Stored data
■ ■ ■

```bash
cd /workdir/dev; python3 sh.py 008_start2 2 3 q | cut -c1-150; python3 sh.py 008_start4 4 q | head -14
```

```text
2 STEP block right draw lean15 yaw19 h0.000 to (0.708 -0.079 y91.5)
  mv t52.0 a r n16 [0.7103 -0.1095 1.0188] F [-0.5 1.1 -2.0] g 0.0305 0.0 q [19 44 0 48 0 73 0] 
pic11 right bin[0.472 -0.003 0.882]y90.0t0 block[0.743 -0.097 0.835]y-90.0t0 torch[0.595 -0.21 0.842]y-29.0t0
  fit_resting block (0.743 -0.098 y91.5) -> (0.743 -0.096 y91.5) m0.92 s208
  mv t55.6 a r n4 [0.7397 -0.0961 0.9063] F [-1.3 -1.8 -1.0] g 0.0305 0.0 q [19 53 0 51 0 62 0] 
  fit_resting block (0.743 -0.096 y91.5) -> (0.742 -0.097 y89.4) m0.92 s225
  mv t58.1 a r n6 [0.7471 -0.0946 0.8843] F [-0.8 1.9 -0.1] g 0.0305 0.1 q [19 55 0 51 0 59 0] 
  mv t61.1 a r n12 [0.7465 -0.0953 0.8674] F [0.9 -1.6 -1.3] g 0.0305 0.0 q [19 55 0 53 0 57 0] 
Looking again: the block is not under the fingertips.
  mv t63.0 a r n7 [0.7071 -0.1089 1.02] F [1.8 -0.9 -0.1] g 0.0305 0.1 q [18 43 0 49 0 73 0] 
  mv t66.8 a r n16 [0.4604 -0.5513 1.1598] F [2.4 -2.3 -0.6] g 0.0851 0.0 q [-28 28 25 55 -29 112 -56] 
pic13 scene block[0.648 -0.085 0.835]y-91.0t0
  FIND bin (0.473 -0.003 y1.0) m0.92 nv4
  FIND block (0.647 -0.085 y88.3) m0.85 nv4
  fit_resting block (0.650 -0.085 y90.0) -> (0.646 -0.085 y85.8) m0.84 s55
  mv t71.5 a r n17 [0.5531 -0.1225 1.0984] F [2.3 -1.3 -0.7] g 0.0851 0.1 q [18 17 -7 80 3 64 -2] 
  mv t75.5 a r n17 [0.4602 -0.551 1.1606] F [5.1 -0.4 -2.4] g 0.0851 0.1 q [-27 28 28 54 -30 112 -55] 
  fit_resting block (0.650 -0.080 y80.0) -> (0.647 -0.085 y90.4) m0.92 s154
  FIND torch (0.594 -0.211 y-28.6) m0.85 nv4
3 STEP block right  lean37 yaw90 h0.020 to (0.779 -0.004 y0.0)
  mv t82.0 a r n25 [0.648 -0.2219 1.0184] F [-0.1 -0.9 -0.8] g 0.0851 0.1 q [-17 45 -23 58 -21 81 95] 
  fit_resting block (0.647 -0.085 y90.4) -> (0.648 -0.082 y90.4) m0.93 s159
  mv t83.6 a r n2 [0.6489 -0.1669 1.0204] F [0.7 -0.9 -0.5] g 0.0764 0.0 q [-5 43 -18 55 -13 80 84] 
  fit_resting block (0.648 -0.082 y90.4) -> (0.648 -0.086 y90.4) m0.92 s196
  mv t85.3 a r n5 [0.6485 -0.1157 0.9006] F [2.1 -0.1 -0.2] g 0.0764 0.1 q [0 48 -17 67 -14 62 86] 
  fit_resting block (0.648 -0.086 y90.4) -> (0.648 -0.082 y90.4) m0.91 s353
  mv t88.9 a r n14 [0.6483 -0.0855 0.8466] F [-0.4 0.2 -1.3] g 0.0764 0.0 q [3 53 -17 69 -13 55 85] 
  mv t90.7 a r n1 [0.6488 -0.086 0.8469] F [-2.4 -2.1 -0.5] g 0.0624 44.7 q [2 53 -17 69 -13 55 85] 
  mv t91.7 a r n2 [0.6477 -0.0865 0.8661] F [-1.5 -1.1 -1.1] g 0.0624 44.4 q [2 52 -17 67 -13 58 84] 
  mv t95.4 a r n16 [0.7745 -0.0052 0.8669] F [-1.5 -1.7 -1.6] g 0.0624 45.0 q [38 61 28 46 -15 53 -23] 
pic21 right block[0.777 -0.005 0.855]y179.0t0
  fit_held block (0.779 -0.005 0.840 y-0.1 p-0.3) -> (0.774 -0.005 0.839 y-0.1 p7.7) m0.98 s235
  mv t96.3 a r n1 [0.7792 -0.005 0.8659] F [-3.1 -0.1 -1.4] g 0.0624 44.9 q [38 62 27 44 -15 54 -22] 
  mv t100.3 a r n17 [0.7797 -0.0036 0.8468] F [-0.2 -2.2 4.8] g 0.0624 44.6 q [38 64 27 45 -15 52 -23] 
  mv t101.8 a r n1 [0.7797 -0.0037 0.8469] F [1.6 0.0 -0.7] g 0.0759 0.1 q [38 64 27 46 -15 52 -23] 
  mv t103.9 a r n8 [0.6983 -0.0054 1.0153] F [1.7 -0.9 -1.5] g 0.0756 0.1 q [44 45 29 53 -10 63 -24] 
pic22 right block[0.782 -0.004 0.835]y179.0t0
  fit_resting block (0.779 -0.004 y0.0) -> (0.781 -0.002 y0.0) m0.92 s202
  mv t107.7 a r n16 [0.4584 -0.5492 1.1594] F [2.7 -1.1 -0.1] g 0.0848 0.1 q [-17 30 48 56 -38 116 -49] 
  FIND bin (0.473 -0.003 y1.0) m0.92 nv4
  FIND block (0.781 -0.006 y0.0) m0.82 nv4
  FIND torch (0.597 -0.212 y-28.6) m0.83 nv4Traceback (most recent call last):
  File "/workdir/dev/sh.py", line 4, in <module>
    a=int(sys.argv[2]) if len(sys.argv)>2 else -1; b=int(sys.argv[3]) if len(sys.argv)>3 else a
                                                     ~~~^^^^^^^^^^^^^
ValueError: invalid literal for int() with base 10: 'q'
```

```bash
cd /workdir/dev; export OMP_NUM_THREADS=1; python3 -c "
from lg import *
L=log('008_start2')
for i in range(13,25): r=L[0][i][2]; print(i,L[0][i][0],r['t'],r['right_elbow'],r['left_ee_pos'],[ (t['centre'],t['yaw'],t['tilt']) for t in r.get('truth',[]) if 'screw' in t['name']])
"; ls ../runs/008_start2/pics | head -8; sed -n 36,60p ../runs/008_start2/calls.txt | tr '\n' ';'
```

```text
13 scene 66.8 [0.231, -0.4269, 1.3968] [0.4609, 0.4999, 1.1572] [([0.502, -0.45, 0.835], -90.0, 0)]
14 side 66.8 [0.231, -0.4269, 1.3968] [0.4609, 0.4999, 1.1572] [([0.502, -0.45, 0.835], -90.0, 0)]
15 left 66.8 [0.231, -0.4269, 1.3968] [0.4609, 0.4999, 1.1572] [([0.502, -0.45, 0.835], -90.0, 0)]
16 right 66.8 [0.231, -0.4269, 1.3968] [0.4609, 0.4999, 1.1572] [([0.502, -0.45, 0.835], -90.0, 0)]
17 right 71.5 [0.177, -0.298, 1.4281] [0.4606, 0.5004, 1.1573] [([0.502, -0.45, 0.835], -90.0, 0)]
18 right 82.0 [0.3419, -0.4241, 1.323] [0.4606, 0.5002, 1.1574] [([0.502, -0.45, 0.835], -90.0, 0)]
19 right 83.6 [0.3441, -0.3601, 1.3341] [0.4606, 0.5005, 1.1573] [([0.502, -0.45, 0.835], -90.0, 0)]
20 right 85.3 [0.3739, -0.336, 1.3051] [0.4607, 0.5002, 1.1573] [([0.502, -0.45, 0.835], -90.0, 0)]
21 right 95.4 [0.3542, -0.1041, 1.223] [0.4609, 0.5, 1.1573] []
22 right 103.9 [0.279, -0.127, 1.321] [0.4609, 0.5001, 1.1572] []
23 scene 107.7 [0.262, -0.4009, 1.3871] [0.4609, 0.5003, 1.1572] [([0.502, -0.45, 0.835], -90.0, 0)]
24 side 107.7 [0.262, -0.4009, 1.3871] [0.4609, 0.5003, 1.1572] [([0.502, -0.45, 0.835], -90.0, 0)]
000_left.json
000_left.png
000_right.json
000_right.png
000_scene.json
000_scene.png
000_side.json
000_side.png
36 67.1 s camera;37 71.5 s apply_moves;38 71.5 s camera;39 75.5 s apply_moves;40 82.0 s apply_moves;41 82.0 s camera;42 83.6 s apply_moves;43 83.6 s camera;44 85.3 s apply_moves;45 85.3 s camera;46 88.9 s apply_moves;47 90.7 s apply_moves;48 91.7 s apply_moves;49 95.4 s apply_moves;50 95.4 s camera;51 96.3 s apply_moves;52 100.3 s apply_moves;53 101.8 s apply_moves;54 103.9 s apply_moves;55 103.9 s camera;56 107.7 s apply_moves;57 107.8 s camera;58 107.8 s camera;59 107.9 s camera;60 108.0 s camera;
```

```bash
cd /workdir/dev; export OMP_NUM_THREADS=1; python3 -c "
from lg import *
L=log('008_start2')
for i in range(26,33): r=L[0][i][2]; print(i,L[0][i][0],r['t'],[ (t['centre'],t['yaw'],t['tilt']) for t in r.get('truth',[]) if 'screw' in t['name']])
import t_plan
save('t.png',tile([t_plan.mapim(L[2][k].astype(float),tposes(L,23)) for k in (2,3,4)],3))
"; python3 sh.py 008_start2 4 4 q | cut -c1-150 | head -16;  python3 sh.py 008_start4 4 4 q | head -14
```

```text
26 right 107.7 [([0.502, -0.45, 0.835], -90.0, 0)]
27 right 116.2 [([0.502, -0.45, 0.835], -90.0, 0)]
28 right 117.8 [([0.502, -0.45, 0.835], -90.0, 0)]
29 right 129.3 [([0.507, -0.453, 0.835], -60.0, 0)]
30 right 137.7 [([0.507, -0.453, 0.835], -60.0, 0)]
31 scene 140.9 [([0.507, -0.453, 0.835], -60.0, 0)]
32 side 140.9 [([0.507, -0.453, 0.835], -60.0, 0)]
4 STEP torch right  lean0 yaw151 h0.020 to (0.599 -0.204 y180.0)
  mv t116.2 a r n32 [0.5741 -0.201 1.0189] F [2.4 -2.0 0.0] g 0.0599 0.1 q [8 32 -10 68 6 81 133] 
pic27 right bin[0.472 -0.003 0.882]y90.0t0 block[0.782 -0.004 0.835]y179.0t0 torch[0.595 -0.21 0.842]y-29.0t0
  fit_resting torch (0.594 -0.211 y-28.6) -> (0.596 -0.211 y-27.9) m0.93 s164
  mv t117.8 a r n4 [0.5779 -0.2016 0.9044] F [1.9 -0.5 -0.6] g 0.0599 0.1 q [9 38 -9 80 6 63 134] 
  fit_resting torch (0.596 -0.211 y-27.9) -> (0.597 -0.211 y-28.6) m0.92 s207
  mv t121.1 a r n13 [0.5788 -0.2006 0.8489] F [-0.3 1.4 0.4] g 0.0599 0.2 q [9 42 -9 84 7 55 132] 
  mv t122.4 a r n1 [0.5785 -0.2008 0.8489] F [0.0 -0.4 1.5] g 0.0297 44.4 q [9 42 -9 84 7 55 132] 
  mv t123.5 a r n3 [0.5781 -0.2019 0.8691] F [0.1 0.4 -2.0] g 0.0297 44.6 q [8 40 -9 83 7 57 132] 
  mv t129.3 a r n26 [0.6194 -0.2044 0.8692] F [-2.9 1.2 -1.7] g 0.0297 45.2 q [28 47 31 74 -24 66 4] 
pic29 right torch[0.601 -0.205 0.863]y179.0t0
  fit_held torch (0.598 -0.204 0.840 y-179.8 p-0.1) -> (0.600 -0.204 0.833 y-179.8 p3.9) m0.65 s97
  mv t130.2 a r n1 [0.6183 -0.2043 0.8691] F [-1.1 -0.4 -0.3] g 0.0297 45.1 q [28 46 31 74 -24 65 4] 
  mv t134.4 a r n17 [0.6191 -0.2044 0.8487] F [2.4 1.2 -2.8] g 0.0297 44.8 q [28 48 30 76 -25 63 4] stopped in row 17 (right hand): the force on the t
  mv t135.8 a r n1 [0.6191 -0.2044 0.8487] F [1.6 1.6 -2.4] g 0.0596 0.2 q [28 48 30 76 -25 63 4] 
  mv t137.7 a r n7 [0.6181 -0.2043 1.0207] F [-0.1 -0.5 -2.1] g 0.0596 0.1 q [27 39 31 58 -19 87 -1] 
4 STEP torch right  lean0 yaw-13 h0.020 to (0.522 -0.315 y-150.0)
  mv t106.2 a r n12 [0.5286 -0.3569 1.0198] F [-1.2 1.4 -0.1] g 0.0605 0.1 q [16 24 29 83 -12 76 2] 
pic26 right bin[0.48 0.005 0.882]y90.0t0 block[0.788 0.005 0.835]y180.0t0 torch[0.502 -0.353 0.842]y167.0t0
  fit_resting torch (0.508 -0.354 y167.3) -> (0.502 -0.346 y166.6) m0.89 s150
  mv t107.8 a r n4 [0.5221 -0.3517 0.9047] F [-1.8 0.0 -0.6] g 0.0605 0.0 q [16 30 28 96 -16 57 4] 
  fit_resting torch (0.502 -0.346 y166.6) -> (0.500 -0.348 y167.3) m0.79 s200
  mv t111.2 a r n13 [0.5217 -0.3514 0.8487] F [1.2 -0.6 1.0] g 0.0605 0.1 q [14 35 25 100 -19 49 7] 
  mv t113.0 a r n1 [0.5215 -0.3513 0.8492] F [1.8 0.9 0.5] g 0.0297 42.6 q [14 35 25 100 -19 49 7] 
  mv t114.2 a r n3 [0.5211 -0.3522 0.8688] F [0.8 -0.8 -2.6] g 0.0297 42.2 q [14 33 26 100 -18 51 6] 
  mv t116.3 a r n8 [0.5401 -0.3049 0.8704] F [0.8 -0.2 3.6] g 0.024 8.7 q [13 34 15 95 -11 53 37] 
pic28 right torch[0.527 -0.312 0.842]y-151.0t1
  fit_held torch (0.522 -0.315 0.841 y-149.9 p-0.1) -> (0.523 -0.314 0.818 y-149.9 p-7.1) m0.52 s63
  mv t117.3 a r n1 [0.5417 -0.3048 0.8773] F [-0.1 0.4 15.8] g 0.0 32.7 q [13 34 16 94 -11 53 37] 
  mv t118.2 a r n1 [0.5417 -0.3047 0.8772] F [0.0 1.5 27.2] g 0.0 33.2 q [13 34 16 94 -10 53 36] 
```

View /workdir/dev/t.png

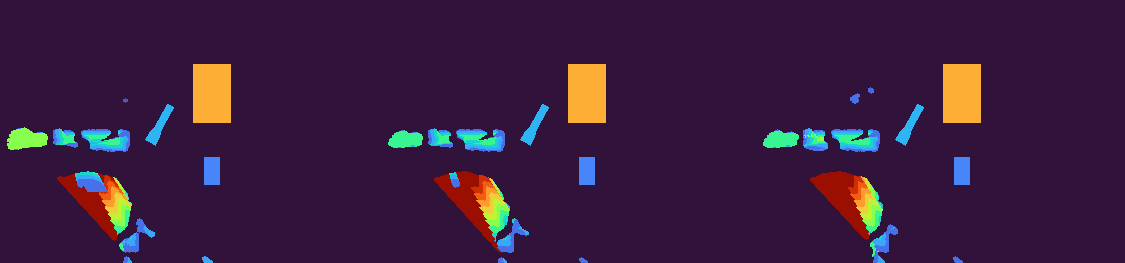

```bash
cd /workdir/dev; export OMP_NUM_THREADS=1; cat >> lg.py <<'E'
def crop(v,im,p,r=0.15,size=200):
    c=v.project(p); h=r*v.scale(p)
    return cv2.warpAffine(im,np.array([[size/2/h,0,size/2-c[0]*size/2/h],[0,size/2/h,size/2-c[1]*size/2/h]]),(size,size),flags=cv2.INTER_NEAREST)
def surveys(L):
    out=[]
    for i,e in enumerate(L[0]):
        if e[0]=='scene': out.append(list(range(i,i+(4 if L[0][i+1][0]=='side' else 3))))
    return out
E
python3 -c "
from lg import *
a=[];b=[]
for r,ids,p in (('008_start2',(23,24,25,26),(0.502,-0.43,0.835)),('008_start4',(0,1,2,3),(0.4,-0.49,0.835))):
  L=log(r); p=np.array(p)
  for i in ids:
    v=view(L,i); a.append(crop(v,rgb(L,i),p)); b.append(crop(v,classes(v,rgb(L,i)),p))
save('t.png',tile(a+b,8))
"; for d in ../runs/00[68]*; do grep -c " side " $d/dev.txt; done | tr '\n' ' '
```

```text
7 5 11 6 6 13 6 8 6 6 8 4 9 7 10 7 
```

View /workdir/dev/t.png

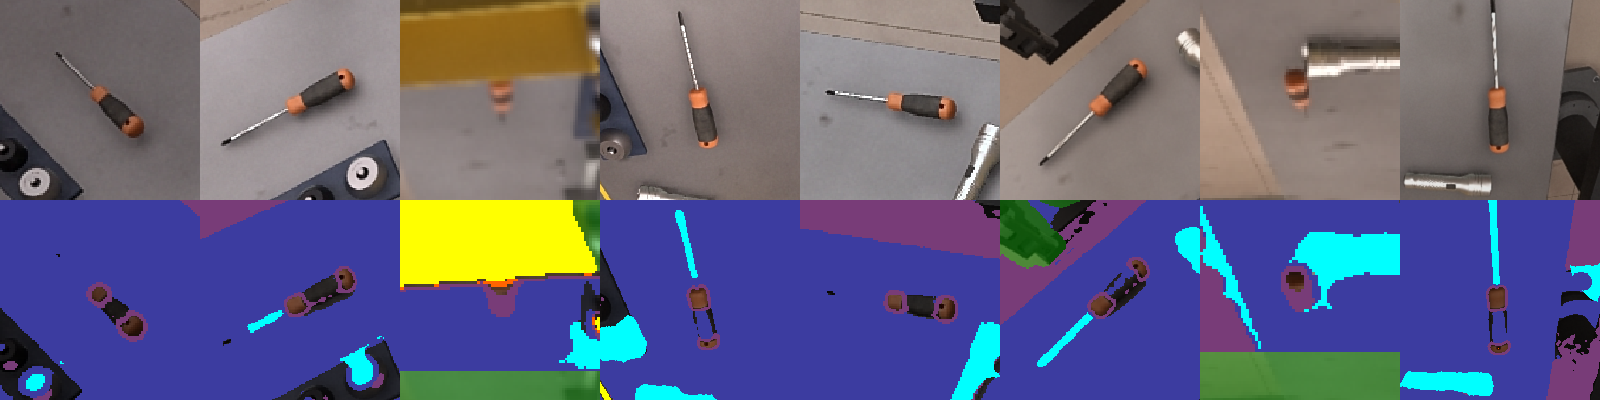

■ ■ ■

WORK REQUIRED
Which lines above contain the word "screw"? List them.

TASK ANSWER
for i in range(13,25): r=L[0][i][2]; print(i,L[0][i][0],r['t'],r['right_elbow'],r['left_ee_pos'],[ (t['centre'],t['yaw'],t['tilt']) for t in r.get('truth',[]) if 'screw' in t['name']])
for i in range(26,33): r=L[0][i][2]; print(i,L[0][i][0],r['t'],[ (t['centre'],t['yaw'],t['tilt']) for t in r.get('truth',[]) if 'screw' in t['name']])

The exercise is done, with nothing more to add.